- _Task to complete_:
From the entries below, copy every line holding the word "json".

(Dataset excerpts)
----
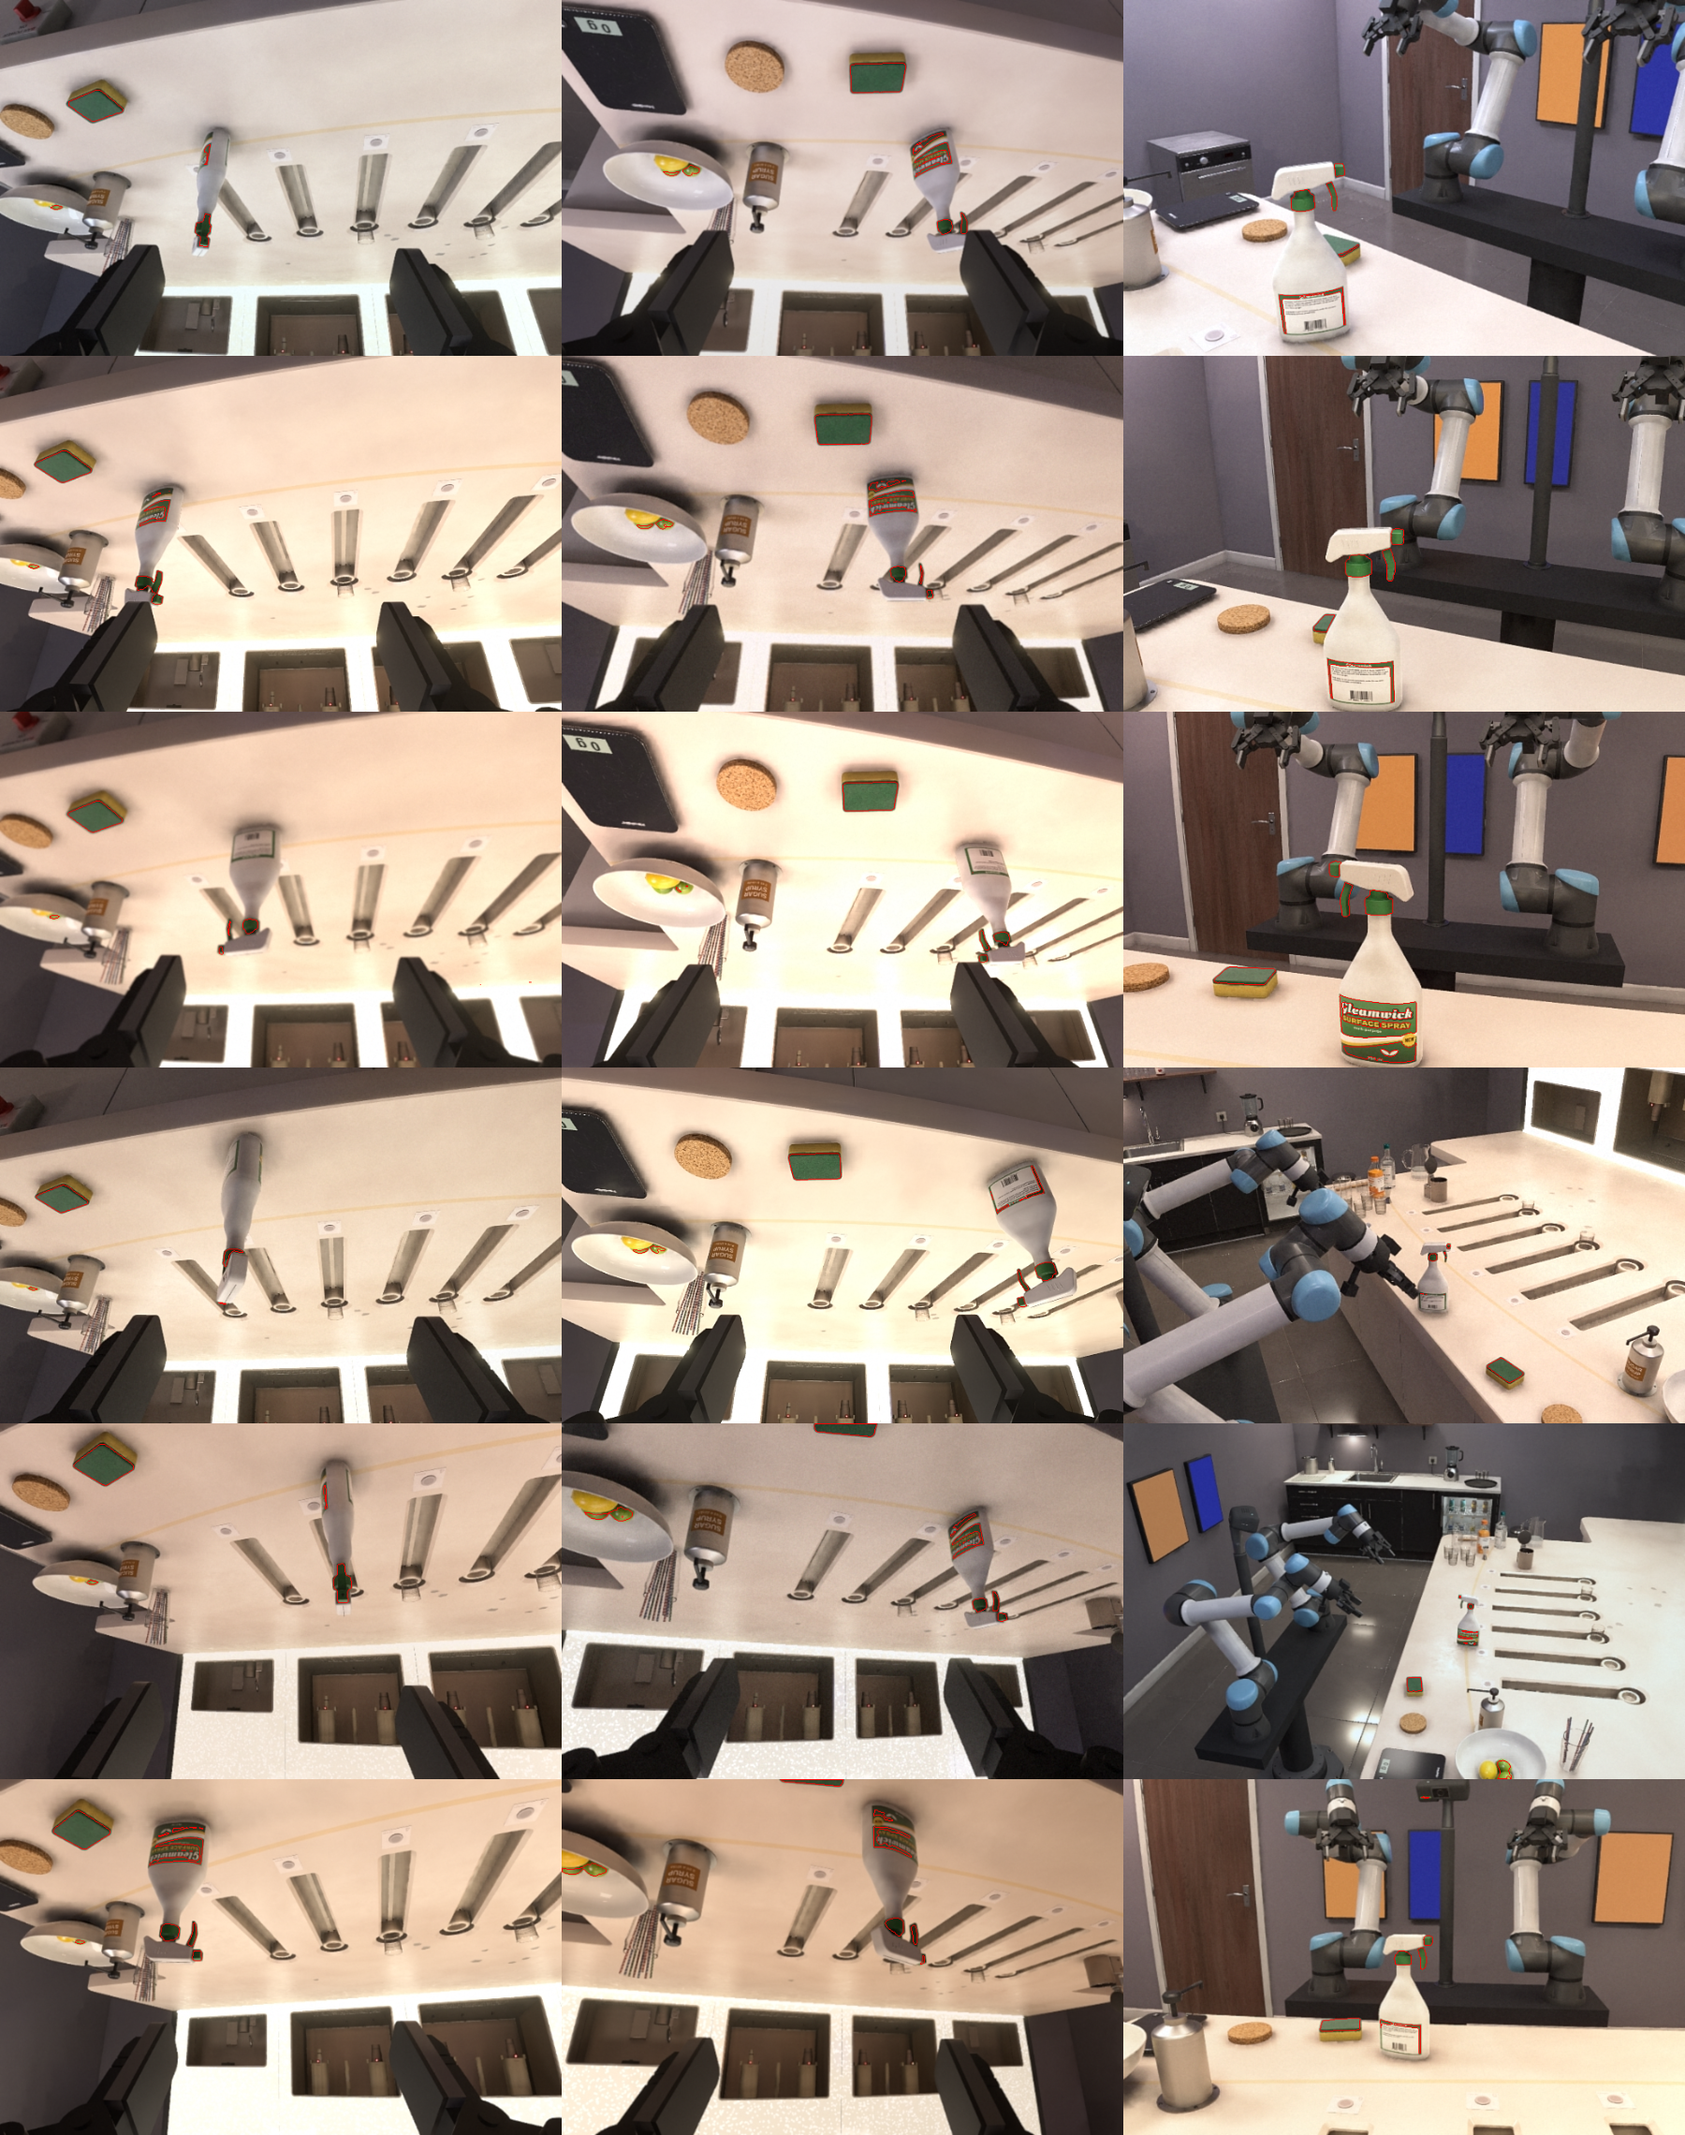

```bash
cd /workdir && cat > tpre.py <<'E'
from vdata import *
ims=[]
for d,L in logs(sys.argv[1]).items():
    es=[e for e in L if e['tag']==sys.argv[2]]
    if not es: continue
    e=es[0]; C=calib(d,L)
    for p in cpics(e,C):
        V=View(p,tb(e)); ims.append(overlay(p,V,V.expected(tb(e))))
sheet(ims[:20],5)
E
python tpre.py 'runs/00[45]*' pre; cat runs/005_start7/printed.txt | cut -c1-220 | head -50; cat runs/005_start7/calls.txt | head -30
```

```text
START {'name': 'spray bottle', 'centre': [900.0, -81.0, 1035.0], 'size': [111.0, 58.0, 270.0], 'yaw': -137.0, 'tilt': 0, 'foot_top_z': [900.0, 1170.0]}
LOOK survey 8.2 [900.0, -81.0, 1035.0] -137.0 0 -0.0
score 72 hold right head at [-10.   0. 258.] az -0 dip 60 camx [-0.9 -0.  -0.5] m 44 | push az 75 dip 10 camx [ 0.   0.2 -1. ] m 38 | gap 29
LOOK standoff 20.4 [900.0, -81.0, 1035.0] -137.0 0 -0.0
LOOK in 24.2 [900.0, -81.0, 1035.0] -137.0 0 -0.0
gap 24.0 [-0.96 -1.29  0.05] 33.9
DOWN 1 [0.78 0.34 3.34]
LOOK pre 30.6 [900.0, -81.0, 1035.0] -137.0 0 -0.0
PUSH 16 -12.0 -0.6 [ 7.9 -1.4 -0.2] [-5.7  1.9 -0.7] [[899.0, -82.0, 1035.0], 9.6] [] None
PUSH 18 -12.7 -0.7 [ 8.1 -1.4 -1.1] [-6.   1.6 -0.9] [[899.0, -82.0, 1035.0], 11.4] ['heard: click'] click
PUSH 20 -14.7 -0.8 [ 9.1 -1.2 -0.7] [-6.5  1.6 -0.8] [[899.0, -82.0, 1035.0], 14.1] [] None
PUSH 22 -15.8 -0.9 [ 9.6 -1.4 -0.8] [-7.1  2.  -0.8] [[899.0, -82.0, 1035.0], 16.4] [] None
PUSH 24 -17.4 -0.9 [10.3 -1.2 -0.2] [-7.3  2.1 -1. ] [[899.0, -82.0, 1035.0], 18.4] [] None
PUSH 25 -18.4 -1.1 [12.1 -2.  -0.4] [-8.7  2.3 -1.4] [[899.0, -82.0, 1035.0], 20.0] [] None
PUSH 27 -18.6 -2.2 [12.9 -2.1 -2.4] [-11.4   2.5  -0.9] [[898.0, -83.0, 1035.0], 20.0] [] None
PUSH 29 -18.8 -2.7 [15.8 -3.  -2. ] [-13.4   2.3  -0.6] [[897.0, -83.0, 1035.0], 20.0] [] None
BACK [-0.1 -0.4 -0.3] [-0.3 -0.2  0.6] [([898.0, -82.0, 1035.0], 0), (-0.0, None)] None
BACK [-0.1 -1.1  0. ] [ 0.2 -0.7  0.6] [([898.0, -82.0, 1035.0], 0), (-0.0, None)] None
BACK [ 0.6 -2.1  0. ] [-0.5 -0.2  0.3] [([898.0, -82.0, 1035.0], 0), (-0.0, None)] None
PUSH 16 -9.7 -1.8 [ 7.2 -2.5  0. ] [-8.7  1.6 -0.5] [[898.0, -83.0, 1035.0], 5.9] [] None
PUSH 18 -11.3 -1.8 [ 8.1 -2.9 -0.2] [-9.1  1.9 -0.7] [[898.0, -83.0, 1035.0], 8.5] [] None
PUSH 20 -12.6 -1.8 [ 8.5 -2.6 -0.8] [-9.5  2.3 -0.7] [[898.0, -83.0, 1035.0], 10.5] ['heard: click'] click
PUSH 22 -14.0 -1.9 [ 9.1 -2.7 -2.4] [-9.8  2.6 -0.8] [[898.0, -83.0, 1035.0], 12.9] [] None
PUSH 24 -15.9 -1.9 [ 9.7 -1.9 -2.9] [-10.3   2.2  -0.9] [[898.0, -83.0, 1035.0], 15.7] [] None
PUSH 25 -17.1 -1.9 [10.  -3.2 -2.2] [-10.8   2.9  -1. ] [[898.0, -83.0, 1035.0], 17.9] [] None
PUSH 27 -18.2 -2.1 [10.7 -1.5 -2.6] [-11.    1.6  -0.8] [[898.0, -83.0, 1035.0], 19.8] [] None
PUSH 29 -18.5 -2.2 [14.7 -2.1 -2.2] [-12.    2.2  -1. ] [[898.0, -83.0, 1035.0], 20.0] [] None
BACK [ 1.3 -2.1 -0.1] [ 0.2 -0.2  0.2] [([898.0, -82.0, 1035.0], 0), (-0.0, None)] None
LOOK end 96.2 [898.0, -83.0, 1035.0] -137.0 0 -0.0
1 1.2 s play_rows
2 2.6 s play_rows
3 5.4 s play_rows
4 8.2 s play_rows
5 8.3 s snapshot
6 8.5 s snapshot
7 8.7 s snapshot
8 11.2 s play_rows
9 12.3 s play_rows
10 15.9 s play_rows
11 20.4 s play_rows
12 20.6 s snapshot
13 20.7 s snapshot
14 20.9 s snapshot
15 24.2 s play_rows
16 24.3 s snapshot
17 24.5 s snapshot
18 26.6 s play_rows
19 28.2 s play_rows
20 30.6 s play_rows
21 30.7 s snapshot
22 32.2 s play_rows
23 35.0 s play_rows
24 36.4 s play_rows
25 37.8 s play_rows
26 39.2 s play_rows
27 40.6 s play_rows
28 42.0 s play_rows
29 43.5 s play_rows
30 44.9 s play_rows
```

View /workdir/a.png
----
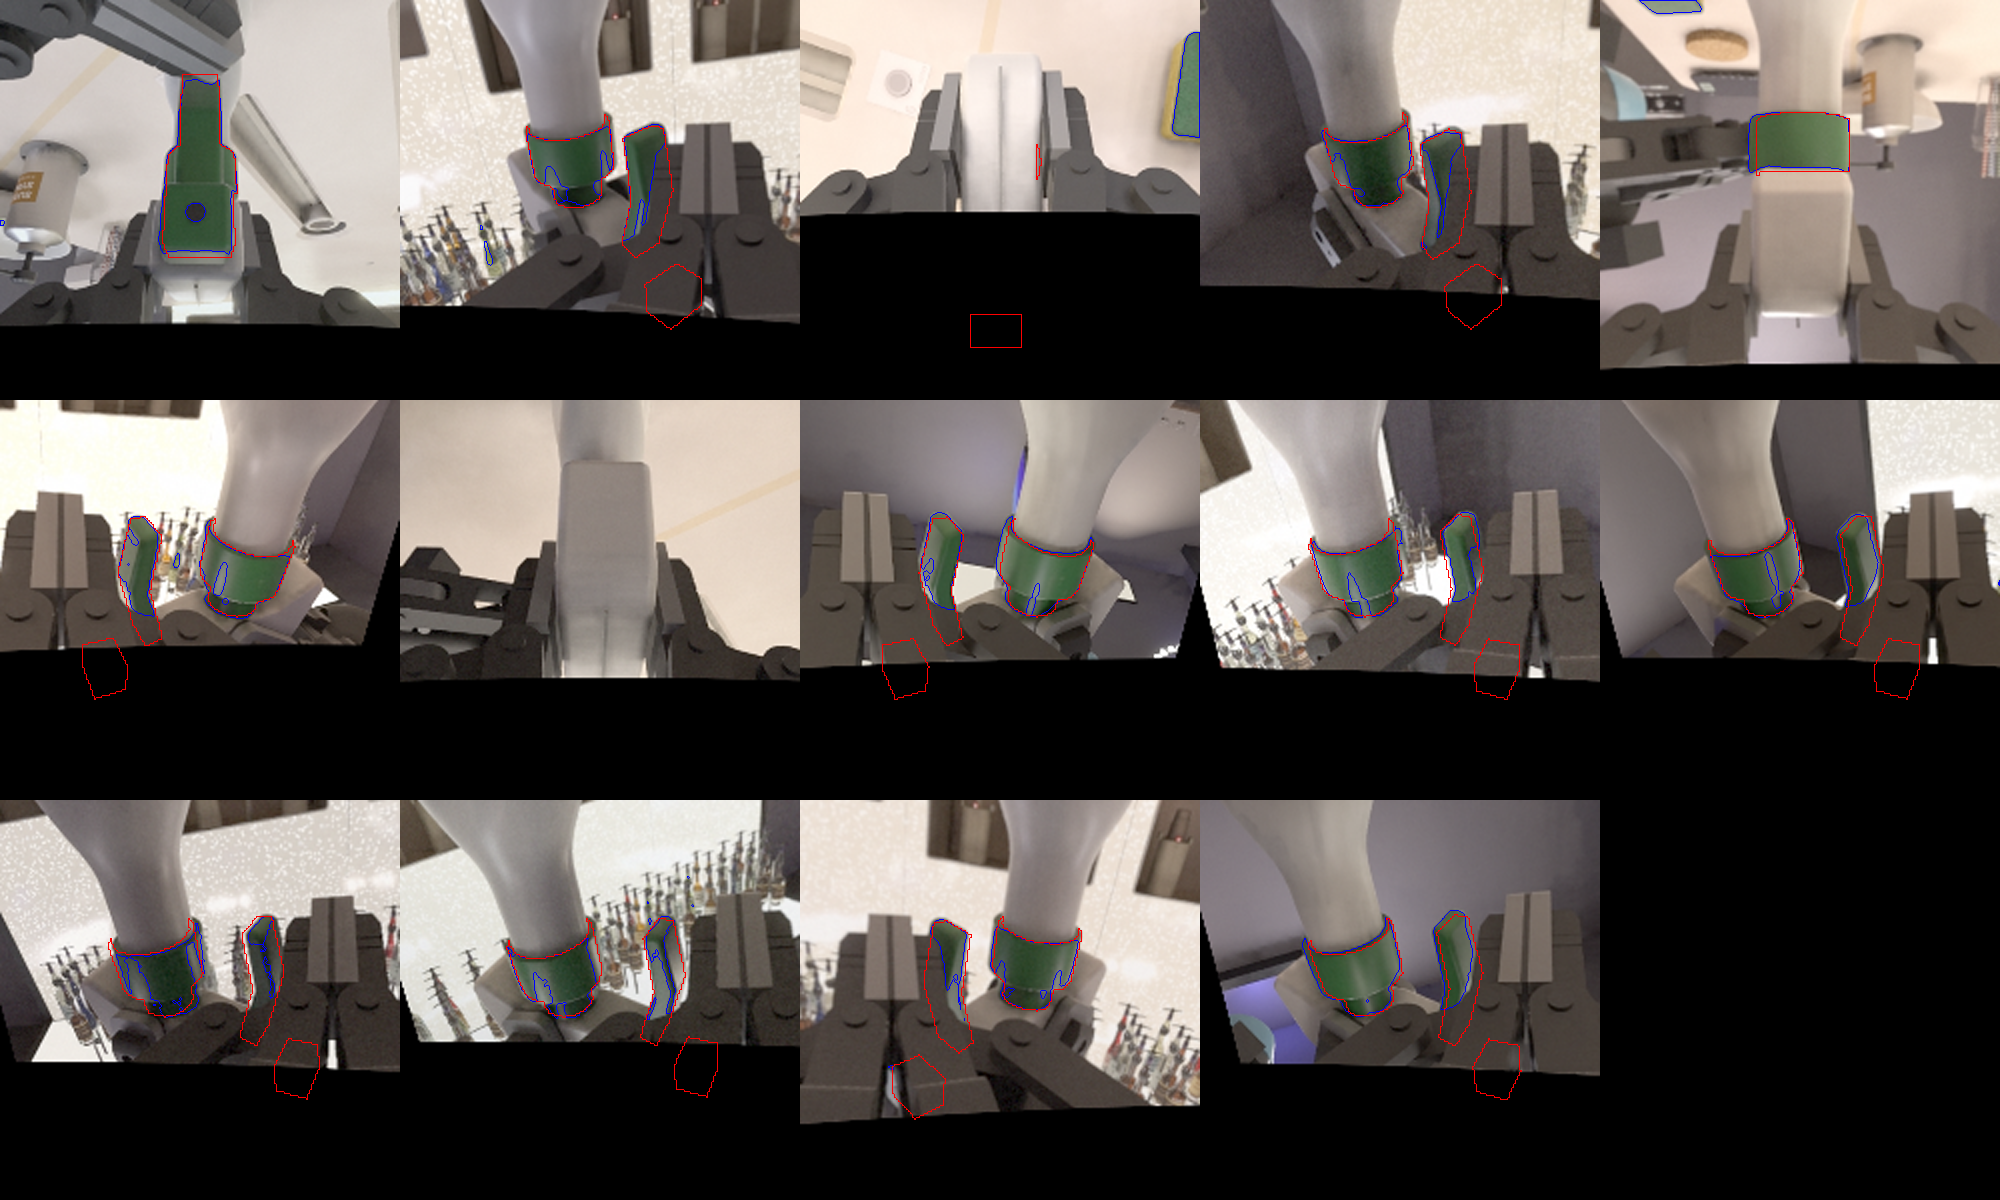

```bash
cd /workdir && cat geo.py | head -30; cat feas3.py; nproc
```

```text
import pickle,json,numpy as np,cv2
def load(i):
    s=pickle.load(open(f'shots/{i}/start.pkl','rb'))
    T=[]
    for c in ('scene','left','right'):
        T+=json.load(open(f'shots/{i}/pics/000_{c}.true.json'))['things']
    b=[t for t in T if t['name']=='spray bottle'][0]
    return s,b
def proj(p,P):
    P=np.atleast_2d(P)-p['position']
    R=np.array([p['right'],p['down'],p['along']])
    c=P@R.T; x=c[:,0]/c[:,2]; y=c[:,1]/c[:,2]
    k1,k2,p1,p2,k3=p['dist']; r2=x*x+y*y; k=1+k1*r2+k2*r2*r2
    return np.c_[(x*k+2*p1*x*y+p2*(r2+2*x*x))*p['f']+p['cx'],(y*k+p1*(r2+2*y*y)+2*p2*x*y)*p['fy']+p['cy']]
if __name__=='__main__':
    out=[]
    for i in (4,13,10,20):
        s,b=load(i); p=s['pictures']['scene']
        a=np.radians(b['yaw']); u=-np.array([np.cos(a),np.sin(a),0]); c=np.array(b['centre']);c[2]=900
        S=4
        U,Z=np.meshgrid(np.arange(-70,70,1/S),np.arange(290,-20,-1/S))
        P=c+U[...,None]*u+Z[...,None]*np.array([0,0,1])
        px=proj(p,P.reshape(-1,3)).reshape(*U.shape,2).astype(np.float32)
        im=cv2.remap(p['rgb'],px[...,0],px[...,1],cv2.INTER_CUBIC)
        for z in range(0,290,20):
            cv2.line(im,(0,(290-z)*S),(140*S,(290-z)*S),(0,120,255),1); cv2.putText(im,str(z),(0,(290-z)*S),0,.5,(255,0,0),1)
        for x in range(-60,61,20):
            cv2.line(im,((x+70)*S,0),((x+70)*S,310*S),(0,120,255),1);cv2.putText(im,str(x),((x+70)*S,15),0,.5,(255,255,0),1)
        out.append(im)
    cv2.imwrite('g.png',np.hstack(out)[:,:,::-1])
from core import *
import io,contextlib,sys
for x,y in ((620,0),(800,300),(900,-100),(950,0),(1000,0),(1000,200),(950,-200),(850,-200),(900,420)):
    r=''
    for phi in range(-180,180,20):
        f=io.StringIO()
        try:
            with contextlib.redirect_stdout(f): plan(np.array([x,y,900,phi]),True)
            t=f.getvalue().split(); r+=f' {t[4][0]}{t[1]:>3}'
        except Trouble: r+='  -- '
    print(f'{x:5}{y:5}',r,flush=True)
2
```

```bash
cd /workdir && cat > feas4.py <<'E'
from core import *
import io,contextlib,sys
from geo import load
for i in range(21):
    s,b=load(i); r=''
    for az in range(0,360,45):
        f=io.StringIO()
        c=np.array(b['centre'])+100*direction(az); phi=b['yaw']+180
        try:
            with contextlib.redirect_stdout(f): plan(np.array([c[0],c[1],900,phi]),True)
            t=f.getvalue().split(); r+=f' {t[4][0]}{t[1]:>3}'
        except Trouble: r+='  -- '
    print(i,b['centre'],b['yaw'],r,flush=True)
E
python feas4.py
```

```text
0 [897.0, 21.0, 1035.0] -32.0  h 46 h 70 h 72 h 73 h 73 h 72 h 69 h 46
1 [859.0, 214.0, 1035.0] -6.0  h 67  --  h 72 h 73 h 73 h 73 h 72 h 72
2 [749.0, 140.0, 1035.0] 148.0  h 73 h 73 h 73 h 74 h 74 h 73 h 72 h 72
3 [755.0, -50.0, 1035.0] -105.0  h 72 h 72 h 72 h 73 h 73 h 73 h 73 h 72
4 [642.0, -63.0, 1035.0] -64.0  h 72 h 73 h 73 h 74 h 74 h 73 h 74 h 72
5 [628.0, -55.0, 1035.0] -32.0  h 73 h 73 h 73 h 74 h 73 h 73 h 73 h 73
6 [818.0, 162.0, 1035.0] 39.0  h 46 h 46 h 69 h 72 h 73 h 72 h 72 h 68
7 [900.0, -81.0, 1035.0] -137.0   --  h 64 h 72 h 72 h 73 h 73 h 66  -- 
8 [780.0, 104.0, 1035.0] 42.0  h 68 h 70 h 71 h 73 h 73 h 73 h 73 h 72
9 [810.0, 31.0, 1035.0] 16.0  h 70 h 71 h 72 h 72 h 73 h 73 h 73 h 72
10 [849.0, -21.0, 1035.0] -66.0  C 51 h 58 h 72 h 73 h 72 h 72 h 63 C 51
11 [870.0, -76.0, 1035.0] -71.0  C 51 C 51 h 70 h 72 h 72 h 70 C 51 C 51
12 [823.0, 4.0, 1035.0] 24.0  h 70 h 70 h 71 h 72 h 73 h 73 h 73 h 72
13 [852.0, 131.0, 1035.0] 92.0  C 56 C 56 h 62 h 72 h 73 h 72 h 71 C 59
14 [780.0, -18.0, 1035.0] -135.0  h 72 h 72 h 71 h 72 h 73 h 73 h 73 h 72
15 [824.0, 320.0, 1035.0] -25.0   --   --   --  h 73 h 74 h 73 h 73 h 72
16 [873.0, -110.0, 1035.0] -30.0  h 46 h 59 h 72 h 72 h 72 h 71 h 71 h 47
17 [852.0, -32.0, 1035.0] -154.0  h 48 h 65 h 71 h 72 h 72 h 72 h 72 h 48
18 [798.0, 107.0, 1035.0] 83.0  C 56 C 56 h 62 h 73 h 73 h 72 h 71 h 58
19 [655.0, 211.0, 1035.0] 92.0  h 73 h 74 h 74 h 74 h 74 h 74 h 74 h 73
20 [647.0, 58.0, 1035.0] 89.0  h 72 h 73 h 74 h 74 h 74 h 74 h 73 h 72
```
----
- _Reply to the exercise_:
import pickle,json,numpy as np,cv2
        T+=json.load(open(f'shots/{i}/pics/000_{c}.true.json'))['things']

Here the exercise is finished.